2020-12-18T20:43:54.181Z


Fishing nets and accumulated pollution in the largest body of inland water in the world, with large resources of oil and gas, are reducing the population of these mammals


The Russian authorities are investigating the death of more than 300 seals of a protected species in the Caspian Sea.

The corpses of the mammals, among which there were pregnant females, have been located since December 7 on the coasts of the Russian region of Dagestan.

Abundant fishing nets and contamination of the waters of the world's largest inland water surface, which borders five Eurasian countries, are depleting the Caspian seal population.

The population of this mammal, the only one in these waters, has decreased by up to 90% in a century;

Fewer than 70,000 Caspian seals remain, declared endangered in 2017 by more than a hundred countries.
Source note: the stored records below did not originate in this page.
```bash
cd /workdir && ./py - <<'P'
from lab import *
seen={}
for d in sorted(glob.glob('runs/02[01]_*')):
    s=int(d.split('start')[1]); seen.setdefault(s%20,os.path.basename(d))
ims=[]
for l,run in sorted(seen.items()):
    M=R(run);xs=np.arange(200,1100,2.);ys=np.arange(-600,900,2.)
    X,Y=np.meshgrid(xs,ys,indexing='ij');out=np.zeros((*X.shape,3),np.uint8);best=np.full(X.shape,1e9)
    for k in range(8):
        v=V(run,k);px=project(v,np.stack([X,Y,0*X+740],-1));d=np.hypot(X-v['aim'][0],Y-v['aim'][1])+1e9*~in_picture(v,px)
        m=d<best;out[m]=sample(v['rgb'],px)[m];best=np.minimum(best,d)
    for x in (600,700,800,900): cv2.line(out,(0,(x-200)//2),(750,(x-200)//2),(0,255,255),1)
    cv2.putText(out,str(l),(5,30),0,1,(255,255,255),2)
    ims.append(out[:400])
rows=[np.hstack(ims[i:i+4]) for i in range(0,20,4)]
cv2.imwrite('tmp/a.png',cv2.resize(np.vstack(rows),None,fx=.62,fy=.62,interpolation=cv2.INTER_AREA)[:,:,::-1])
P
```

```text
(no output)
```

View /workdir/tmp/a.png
The commercial hunting era of Soviet times is over, but these marine mammals remain under threat.

Specialists warn that if measures are not taken, the situation of this species (

Pusa caspica)

will be critical.

What happened off the coast of Dagestan is the latest in a series of ecological disasters in Russia, where hundreds of dead fish were detected a few weeks ago on the beaches of the Kamchatka Peninsula, in the Russian Far East.
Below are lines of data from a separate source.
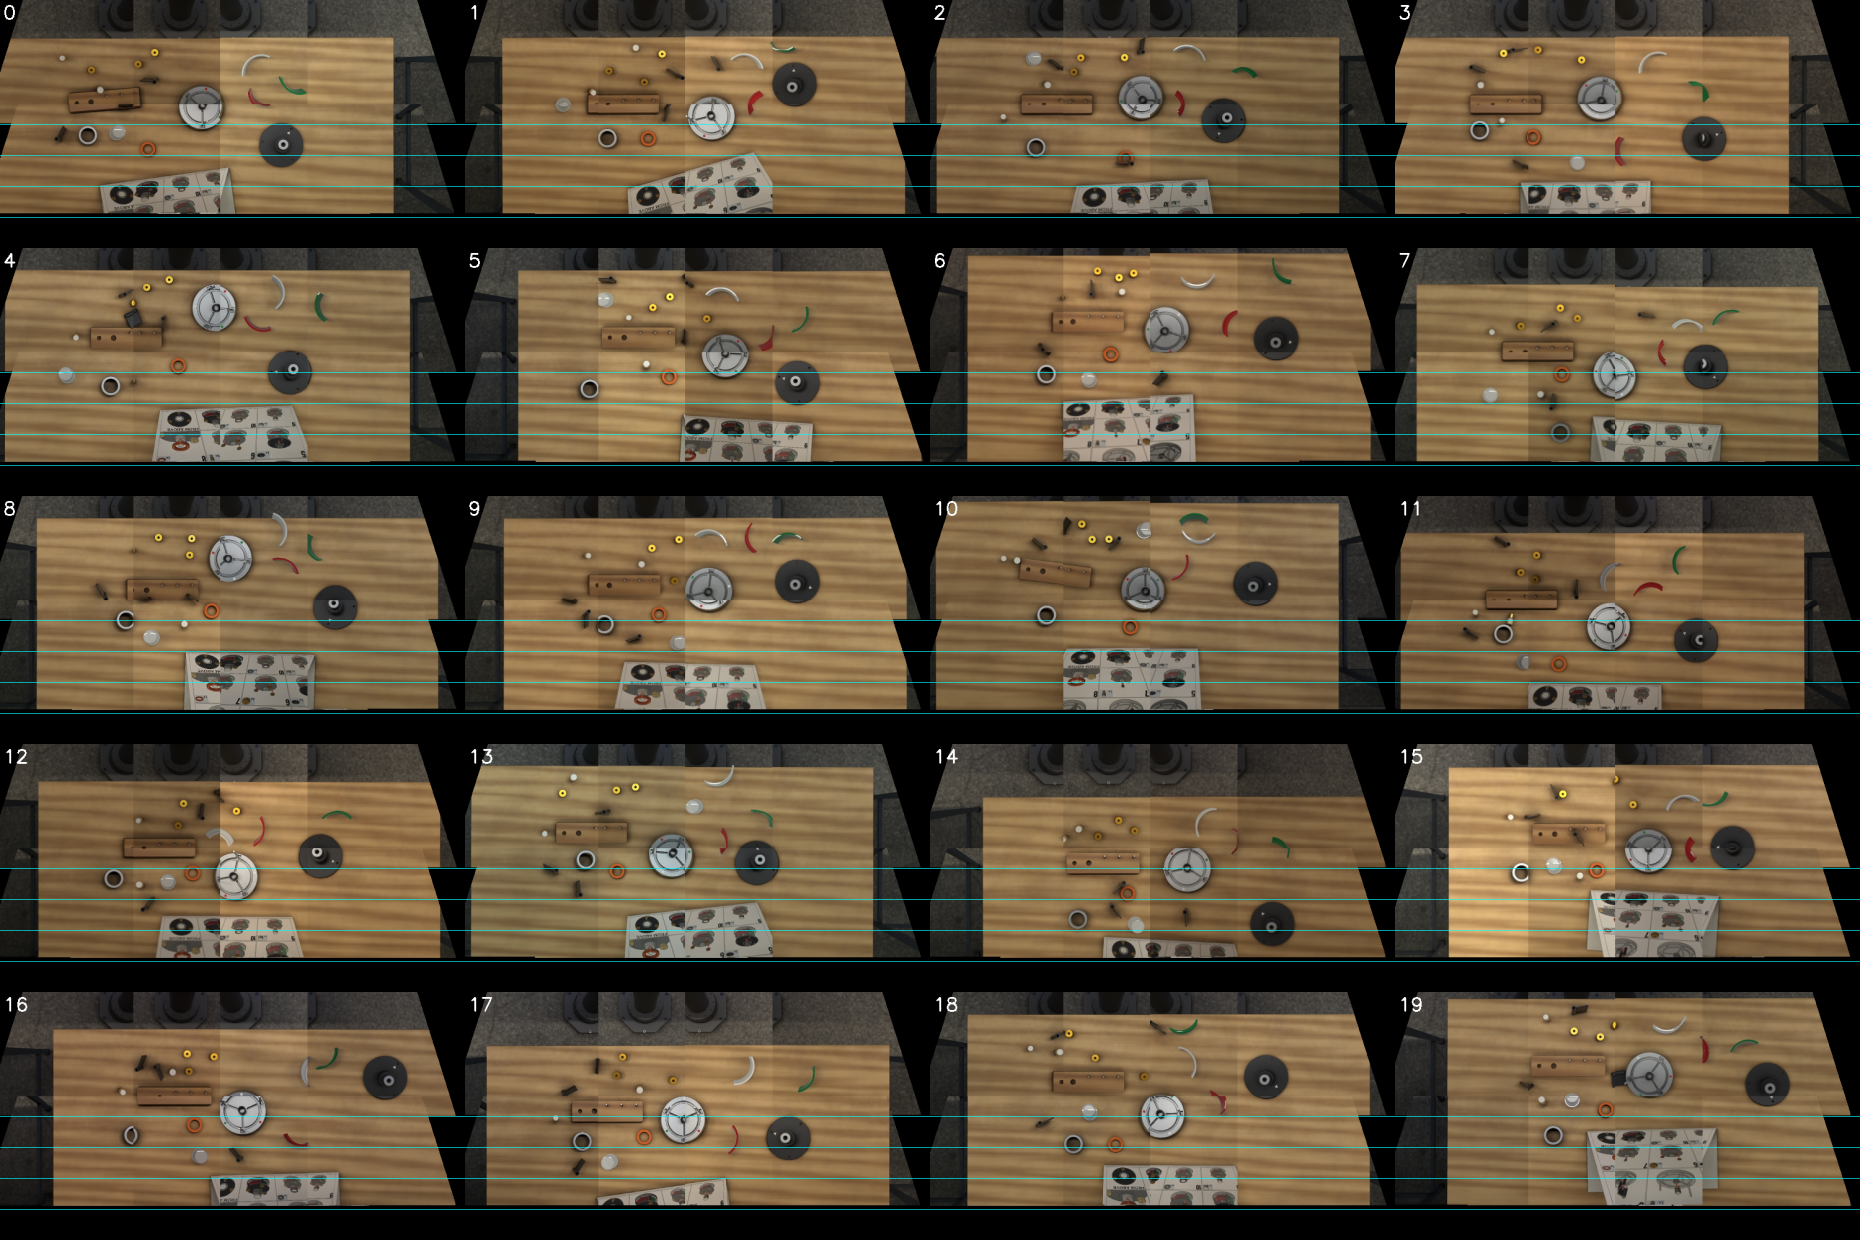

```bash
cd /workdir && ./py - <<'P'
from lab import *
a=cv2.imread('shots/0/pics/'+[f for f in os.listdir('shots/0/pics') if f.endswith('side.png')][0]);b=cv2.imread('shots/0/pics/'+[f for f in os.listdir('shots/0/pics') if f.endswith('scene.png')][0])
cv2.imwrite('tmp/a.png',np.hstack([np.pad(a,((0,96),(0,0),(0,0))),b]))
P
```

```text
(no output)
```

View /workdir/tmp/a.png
A team of experts has traveled from Moscow to Dagestan and is already analyzing the area between Majashkala, the capital, and the mouth of the Sulak River, the area where most of the carcasses of marine mammals have been located.
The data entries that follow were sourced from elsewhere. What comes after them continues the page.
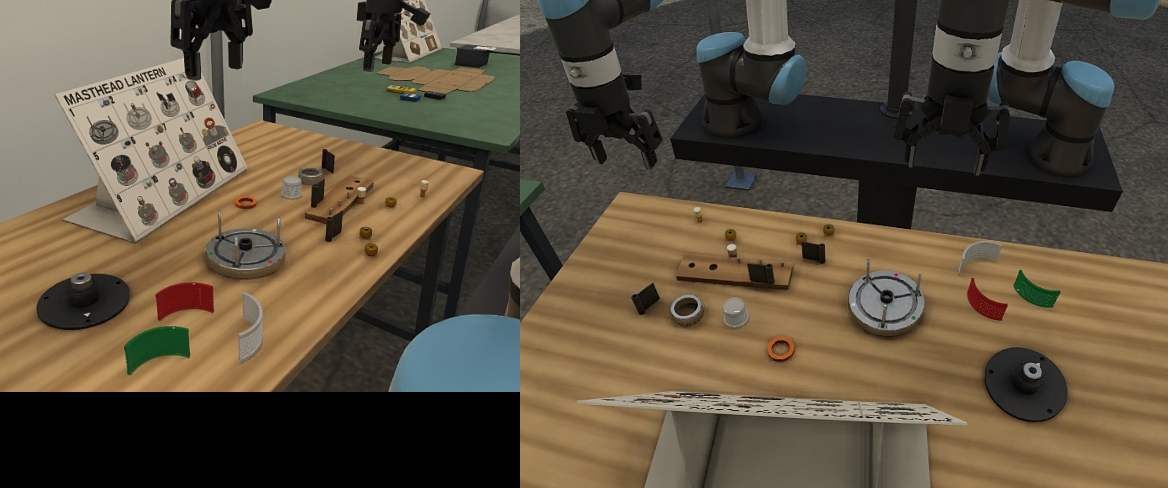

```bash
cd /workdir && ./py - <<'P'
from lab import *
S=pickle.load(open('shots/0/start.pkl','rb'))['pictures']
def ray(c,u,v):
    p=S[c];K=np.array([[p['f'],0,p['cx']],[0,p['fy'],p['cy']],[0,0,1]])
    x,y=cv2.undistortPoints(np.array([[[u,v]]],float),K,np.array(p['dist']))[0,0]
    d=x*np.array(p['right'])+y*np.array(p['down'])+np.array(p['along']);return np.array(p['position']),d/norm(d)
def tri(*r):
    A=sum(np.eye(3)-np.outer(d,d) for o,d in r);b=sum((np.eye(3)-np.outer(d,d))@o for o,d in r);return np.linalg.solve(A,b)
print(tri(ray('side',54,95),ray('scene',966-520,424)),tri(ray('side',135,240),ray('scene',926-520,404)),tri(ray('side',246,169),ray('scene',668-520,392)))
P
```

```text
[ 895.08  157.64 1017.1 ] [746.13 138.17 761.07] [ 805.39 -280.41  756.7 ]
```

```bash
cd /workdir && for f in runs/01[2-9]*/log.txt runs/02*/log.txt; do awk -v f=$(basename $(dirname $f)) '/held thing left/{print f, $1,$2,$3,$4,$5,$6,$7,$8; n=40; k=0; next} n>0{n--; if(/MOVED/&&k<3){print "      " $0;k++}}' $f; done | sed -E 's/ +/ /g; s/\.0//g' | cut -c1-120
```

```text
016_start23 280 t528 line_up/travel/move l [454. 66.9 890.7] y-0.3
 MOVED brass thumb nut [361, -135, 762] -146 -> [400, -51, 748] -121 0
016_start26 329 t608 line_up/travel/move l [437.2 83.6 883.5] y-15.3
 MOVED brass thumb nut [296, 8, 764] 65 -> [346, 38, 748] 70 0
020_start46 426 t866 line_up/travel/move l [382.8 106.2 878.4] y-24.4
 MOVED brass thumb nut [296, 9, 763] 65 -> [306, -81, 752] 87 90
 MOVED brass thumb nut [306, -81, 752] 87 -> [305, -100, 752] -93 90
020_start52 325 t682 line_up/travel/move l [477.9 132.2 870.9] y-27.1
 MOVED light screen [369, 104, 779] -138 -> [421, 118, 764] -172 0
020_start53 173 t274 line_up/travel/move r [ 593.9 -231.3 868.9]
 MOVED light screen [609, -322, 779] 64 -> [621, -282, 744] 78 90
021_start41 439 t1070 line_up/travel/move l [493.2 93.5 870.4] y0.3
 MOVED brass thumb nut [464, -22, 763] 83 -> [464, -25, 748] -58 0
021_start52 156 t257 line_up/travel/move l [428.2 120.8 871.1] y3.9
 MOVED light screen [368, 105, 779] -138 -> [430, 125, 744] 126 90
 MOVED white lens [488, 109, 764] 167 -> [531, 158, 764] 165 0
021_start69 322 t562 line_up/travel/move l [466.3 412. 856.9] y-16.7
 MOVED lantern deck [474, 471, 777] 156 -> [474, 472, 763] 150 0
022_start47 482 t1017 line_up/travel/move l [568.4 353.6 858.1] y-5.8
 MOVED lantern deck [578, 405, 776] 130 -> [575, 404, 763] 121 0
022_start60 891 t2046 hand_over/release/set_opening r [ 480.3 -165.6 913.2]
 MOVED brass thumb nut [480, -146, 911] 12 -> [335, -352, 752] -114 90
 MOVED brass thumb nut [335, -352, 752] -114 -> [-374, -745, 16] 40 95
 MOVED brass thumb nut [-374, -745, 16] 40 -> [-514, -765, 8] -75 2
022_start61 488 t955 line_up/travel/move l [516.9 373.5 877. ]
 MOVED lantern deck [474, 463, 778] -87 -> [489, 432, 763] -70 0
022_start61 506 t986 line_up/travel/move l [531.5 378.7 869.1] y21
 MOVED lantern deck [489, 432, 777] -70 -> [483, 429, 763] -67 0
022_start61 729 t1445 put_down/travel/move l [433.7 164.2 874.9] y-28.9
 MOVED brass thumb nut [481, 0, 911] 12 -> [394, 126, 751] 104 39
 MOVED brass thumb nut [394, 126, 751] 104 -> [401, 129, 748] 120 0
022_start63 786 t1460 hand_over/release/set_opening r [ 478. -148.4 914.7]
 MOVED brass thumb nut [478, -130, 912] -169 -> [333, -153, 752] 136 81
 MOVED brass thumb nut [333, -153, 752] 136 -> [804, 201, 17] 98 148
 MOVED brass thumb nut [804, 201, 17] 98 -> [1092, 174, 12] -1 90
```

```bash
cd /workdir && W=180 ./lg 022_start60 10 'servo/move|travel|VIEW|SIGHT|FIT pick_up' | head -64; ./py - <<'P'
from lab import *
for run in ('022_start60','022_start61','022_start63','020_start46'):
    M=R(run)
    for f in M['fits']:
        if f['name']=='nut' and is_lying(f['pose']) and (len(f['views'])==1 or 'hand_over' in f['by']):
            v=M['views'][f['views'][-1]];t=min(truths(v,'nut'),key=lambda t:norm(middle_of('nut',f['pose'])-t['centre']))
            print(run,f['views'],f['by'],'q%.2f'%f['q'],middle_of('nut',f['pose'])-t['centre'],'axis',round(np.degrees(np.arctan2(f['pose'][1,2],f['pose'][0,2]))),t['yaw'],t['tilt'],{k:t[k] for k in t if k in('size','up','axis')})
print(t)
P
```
One of the main hypotheses is that the seals were trapped by the fishing nets installed, and sometimes abandoned, in the sea, points out Dmitri Glazov, of the Severtsov Institute of Ecology and Evolution of the Russian Academy of Sciences, which leads a specialized monitoring project of this species.

The Beluga sturgeon, very famous for caviar, also lives in the Caspian.

“In this period of active migration, the Caspian seals go north to give birth in large groups that become entangled in the nets and cannot come to the surface to breathe.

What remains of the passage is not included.